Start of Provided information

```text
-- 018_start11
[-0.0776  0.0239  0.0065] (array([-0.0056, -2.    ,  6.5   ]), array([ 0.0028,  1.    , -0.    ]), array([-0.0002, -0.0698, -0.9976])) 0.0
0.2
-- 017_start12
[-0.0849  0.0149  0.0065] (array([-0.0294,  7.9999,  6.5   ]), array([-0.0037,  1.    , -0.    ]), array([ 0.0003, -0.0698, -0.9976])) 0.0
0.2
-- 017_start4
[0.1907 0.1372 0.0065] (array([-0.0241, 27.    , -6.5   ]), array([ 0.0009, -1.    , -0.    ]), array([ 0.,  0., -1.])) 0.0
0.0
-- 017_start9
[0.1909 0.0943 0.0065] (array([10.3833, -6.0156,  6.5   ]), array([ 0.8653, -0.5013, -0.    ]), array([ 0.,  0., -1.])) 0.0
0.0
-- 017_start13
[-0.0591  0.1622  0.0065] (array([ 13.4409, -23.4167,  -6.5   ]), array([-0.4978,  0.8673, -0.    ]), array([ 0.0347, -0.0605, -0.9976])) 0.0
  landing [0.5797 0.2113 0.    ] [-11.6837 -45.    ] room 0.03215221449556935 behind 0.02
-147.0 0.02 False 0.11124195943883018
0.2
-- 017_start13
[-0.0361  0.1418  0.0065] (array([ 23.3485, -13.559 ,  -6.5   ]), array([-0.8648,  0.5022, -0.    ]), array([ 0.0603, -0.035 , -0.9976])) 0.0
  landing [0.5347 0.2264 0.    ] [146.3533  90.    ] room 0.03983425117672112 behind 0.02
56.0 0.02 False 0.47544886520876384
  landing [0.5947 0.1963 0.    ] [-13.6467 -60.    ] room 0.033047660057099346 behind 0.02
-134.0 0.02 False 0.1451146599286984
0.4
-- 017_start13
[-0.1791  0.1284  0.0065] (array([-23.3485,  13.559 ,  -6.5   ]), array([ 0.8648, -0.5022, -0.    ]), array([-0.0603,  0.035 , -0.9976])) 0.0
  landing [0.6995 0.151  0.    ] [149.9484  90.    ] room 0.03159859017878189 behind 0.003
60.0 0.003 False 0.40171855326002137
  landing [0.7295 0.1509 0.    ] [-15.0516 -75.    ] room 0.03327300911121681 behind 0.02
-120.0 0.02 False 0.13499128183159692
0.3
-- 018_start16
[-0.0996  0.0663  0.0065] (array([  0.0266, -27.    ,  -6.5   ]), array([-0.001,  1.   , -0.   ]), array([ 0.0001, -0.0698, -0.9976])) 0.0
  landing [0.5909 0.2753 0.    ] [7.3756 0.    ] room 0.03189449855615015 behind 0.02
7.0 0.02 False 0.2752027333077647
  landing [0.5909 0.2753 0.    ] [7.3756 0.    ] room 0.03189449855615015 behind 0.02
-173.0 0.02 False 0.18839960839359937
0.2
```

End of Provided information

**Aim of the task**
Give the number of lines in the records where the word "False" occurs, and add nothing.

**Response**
7